Wed Sep 06, 2023 at 1:21 pm
Adam Tendler performed John Cage’s Sonatas and Interludes for Prepared Piano Tuesday night in the crypt of the Church of the Intercession.

John Cage is one of the most famous cultural figures of the 20th century and possibly the most misunderstood. His extraordinary intellectual and aesthetic legacy is often seen as permission to indulge in an anything-goes randomness, when it’s exactly the opposite—a rigorous system to separate sounds from the long-standing clichés of musical performance. Cage created music meant to remove expression from the performer and let the listener do all the interpretive thinking, or none at all.

But this didn’t come like Athena from Zeus’s head. Early in his career, Cage was a modernist composer, experimenting with new structural and instrumental techniques and trying to convey concrete emotions and ideas to the listener (he loved Grieg). That’s the period from which his most famous work, Sonatas and Interludes for Prepared Piano, comes. 

On Cage’s birthday Tuesday night, pianist Adam Tendler honored the essence of both the expression and innovation of the work with a marvelous performance in the crypt under the Church of the Intercession.

This was the opening performance of the season for Death of Classical’s Crypt Sessions, and the timing was superb—not only for Cage’s birthday but for the chance to hear music that still has the permanence to transcend the flow of time and eras in the sonically luscious crypt, a calm and cool space in the middle of a heatwave in a busy city.

Tendler has expertise in the music that is hard-earned and personal.
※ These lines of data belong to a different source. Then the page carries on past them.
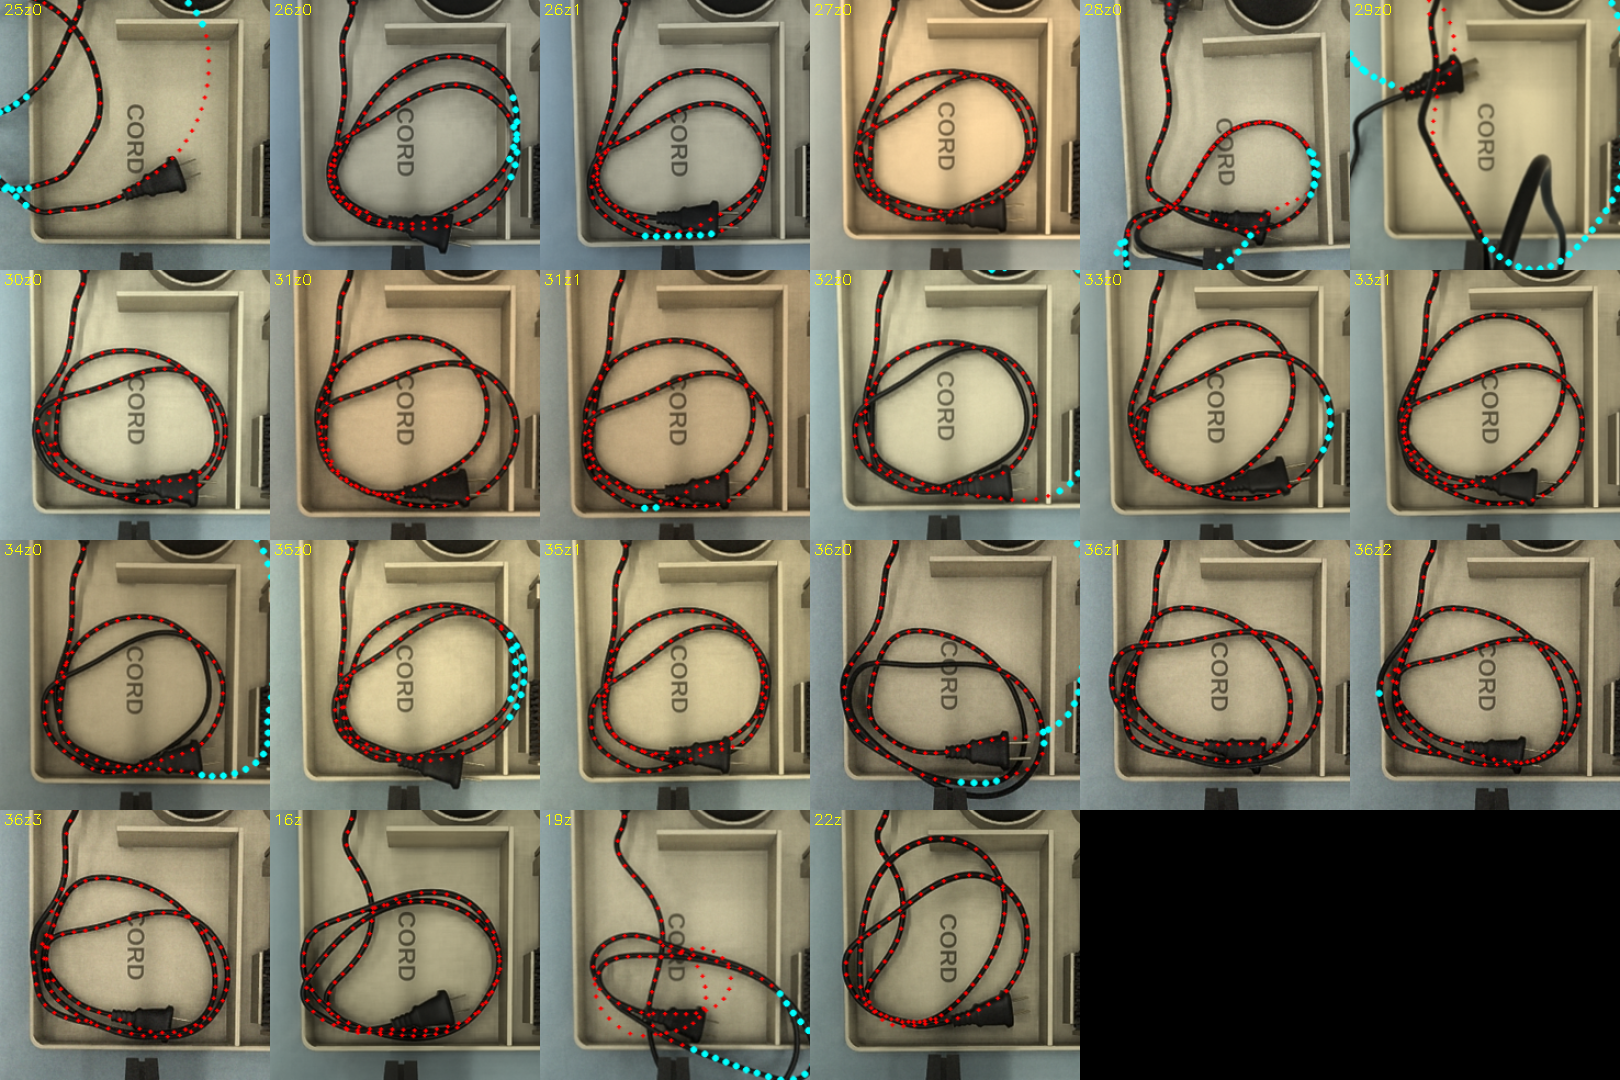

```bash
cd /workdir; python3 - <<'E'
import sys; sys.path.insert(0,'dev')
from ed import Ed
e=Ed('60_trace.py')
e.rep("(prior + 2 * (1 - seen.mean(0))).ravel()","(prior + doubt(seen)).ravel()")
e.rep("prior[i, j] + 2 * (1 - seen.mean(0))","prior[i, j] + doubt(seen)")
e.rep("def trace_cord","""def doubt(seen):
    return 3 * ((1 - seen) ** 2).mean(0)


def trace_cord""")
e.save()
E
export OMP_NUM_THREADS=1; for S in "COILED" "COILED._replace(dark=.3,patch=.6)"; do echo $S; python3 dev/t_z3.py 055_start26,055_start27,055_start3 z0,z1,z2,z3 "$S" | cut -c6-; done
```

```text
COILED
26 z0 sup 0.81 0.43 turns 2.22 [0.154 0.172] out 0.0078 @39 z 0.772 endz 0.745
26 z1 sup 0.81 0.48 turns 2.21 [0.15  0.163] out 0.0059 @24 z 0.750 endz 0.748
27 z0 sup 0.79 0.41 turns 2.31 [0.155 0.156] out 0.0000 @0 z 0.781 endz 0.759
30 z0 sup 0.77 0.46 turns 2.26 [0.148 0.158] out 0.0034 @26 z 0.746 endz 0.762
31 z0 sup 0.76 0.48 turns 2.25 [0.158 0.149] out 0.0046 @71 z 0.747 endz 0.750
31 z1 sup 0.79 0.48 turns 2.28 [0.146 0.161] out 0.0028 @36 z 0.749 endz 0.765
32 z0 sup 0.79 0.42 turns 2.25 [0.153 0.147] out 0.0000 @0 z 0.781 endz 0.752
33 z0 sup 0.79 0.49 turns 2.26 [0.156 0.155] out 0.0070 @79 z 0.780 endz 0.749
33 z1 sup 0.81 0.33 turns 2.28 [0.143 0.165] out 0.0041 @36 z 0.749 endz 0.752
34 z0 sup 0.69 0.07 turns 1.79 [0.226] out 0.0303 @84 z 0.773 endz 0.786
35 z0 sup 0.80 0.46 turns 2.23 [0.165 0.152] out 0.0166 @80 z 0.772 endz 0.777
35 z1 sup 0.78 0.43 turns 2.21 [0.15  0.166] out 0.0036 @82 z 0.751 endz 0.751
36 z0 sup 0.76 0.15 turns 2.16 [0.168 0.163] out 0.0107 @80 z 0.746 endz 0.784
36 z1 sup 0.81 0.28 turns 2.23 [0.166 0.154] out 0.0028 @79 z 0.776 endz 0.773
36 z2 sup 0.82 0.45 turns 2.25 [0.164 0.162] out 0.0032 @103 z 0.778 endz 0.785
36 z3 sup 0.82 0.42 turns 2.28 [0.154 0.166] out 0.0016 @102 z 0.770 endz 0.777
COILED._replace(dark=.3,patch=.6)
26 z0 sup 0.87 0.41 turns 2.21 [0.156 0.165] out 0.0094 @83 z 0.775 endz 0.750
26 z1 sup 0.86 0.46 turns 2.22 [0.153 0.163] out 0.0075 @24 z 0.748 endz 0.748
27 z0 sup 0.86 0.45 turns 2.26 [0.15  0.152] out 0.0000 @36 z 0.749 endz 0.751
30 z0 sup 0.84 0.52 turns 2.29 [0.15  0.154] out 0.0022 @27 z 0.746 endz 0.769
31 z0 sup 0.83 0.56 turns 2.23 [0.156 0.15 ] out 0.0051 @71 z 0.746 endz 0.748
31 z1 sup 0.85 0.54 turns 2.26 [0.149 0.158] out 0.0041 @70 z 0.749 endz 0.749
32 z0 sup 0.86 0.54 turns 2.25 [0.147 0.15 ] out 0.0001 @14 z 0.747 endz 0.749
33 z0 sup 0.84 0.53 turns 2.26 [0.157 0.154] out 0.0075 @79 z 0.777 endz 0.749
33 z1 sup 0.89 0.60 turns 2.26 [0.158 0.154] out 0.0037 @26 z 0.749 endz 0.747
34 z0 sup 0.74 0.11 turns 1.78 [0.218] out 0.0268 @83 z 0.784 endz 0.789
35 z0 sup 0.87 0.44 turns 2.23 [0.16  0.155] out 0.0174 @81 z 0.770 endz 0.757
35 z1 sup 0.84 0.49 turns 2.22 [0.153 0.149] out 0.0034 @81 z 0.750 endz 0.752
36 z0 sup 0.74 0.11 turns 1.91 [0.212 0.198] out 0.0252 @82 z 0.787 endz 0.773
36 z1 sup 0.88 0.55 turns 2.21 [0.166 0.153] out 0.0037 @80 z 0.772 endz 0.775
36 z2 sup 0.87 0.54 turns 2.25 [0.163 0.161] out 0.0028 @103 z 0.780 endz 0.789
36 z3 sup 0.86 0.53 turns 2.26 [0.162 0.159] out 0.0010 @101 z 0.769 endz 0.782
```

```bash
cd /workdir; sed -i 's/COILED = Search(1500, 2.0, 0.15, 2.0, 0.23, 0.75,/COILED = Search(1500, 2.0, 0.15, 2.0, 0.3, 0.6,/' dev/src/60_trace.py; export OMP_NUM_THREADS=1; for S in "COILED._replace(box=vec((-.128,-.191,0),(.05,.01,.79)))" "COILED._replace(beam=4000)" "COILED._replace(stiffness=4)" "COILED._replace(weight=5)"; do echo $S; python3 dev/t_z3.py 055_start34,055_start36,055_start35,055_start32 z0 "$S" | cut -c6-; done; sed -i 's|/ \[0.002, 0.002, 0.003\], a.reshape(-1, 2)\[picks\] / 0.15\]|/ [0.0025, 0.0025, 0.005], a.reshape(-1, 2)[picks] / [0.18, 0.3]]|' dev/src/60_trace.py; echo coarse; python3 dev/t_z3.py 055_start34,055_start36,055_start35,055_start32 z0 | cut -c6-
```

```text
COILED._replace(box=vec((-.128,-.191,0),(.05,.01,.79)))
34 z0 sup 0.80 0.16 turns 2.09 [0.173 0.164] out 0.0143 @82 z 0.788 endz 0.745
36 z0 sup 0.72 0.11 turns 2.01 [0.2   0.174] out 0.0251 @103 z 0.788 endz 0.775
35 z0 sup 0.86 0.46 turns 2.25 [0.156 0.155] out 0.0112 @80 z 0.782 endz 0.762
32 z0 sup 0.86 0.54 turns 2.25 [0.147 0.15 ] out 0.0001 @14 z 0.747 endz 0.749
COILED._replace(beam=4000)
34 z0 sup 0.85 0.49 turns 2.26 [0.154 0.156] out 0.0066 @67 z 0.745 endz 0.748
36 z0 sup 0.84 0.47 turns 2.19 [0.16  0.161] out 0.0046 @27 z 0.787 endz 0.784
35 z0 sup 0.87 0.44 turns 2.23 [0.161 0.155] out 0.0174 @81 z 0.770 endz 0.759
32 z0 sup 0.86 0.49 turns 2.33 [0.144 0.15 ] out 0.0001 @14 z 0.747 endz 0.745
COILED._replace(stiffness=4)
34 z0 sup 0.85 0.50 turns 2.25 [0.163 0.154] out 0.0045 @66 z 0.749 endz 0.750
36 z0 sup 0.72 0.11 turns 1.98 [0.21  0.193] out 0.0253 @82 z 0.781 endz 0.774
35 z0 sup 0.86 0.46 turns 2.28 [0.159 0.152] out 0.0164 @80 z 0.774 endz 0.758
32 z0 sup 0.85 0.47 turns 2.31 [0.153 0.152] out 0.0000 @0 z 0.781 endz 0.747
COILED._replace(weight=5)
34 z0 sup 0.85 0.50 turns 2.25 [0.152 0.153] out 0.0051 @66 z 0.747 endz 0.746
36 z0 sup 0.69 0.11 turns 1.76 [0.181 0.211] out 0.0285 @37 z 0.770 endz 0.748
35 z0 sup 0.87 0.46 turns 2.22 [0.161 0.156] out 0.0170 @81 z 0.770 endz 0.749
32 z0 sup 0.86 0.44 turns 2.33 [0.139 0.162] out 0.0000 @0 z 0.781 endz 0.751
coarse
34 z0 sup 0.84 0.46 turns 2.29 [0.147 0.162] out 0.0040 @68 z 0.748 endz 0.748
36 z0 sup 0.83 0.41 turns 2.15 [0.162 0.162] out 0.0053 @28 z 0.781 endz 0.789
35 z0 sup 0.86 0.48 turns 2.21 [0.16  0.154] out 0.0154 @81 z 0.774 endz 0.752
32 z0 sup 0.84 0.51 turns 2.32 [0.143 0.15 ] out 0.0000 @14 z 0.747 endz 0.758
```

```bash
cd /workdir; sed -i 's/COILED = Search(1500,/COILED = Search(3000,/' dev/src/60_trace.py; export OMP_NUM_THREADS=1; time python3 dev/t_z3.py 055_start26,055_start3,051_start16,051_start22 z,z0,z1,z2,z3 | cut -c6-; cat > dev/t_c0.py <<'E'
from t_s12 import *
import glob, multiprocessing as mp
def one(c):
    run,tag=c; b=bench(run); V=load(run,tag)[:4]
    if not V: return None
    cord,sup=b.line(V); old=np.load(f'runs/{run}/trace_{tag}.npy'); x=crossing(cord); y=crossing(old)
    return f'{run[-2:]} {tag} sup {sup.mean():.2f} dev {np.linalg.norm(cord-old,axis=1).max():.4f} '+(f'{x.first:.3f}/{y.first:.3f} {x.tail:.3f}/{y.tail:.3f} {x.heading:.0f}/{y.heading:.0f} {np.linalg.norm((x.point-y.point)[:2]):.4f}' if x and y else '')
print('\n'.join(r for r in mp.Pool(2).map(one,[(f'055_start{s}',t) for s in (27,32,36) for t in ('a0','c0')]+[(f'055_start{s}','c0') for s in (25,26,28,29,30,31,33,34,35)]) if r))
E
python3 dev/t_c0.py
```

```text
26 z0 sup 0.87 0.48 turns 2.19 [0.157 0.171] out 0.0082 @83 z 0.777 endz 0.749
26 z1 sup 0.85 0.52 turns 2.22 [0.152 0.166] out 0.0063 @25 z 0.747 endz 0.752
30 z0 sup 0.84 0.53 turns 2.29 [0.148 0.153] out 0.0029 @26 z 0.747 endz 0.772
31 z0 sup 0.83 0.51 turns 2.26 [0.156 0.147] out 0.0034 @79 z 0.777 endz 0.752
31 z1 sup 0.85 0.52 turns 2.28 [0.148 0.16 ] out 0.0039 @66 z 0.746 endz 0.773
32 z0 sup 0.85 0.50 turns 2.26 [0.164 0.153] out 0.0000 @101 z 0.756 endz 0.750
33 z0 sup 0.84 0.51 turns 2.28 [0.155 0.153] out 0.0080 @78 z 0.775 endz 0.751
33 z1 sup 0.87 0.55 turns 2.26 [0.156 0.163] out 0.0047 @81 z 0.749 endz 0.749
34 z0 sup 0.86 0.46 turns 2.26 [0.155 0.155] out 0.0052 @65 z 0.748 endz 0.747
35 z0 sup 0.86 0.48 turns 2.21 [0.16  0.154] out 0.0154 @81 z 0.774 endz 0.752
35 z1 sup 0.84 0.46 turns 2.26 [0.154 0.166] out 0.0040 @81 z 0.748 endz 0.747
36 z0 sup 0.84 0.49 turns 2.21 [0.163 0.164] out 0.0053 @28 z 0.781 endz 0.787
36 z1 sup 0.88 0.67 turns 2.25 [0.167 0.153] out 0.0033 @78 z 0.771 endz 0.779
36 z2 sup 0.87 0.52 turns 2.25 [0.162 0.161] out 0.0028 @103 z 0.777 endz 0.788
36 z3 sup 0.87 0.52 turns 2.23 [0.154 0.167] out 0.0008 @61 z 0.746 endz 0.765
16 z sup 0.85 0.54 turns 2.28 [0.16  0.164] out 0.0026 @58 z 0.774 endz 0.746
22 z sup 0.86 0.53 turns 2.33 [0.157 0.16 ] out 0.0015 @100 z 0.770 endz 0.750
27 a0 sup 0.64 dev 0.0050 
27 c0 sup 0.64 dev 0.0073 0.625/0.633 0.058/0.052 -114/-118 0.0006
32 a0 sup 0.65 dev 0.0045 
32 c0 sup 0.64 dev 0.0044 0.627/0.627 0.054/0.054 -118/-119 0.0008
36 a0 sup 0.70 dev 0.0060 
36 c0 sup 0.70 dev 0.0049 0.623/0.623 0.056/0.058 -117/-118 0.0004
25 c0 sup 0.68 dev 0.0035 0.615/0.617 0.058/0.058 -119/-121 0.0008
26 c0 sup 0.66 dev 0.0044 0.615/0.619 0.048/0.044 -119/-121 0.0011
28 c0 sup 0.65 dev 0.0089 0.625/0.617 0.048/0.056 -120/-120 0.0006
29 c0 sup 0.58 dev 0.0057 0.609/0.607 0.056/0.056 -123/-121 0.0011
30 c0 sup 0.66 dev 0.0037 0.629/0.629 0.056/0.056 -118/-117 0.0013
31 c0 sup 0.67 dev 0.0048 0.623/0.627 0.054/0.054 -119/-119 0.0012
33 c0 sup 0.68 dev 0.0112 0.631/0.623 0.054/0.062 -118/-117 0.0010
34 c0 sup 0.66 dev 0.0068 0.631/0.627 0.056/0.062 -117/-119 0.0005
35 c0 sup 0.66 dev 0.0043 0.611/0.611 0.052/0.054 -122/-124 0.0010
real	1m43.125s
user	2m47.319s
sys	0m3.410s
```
Before he had his own piano in his home, he had a portable silent keyboard, and used to it practice and memorize, line by line, the Sonatas. He described this in a brief program note, and also wrote how the piece was the first of Cage’s music he ever heard, and that he felt the score was a “sacred text.” This dedication showed in the performance, his playing had a deep physical quality to it that showed a close connection between the pianist and instrument, superb keyboard technique that served as a channel for the expression of possible meanings.

That expression made this a special evening. One frequently hears this music played with an objective sense that outlines the revolutionary qualities of the piano’s preparation, and takes a retrospective view of Cage as once, always, and forever an experimentalist. But like his contemporary peer, Italian pianist Agnese Tonlutti, Tendler played this with the more honest and perspective of the Sonatas coming from the point that Cage had reached in the middle and late 1940s. This is modernist—not experimental—music, with chords, melodic phrases, specific meters and rhythms that strive to convey emotional sensations.

That meant playing the music in the tradition of Schumann, or Grieg, as an expressive work that calls for the possibilities of touch, legato, dynamics. Tendler applied all these—his dynamics alone were the most musical one has heard in this work—and judicious bits of rubato and brief pauses, all the tools musicians use to show the listener how they hear the composer’s ideas. That brought out the emotional resonances that are there, just under the surface of the notes.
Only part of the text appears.